Since I still have a blogpost to write tonight, I haven't watched the new episode of Homeland yet, but I was delighted to see that The New Yorker's Jon Lee Anderson watched last week's, because the fugitive congressman-terrorist Brody's turning up in Caracas's skeletal skyscraper known as the Tower of David had me dredging my memory for the powerful piece JLA wrote in the not-too-distant past, an evaluation of the legacy of Venezuelan strongman Hugo Chávez, then still clinging to life ("Slumlord: What has Hugo Chávez wrought in Venezuela?"). The real Tower of David, which Anderson described as "one of South America's most apocalyptic urban fastnesses," and which was figuratively at the center of the piece, seemed fairly well depicted in the Homeland episode. So in addition to hoping to refresh my pitiable memory, I was extremely curious what Anderson has to say about the depiction in the new post, "The Real 'Tower of David.'"

The Tower, Anderson writes,
is a half-finished forty-five-story skyscraper-cum-ghetto that rises from the heart of downtown Caracas. Home to over three thousand people who have built brick shacks inside its concrete carapace -- right up to the twenty-eighth floor -- the Tower is controlled by a group of malandros led by the born-again ex-convict Alexander (El Niño) Daza. In "Homeland," Brody is made a guest and a prisoner of El Niño (The Boy), who finds a doctor to heal his wounds and assigns a girl to watch over him. In real life, as in "Homeland," the Tower is a symbol of contemporary Venezuela's broken dreams and, more pointedly, of the failure of the late Hugo Chávez's experiment in socialism, which he called his "Bolivarian revolution."

The building and its occupants were the subject of a story I wrote earlier this year, titled "Slumlord." At the time, the bombastic Chávez, who was fifty-eight years-old and had recently won reëlection to Venezuela's Presidency after nearly fourteen years in office, was still alive but concealed from public view, as he succumbed to cancer. He eventually died on March 5th, and was succeeded in office by his Vice-President, Nicolás Maduro.

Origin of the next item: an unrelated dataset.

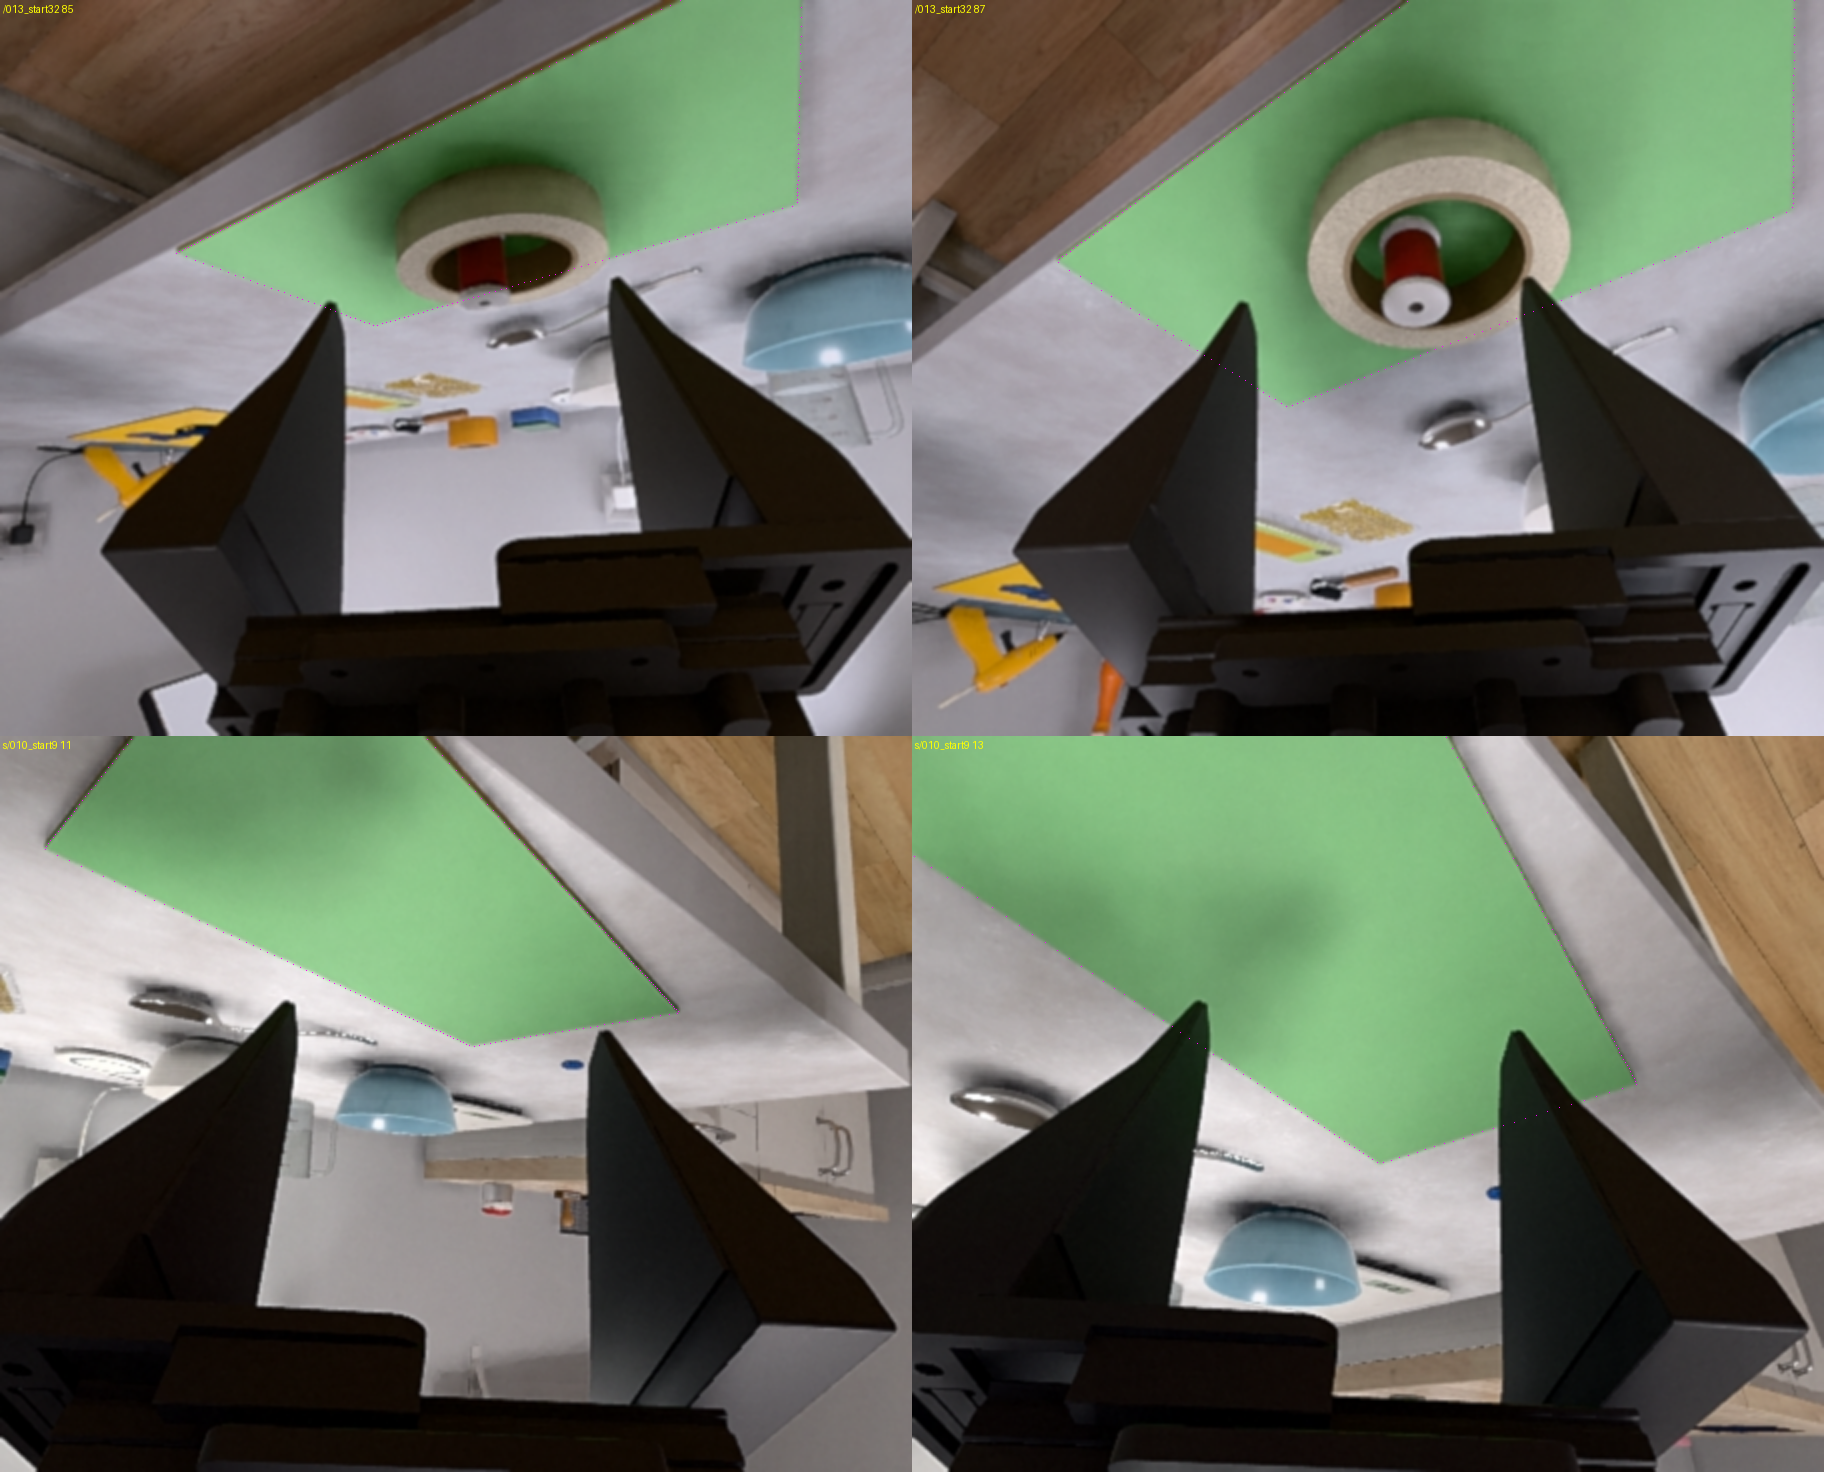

The Tower, originally conceived of as the centerpiece of Venezuelan's answer to Wall Street in the once economically dynamic, oil-rich nation, began construction in 1990. It was the brainchild of David Brillembourg, an investor who died in 1993, before the Tower was finished. Shortly afterward, there was a devastating Venezuelan financial crisis, and construction never resumed. The Tower of David, sixty-per-cent complete, became a derelict edifice. In 2007, El Niño Daza, together with several other armed gangsters and several hundred civilian followers, invaded the building and took it over. Daza has lived there ever since, ruling it like a private fiefdom. His authority, in a sense, is a by-product of the Chávez revolution; indeed, Daza was one of Chávez's ardent supporters.
So how true-to-life is the Homeland version of the Tower of David?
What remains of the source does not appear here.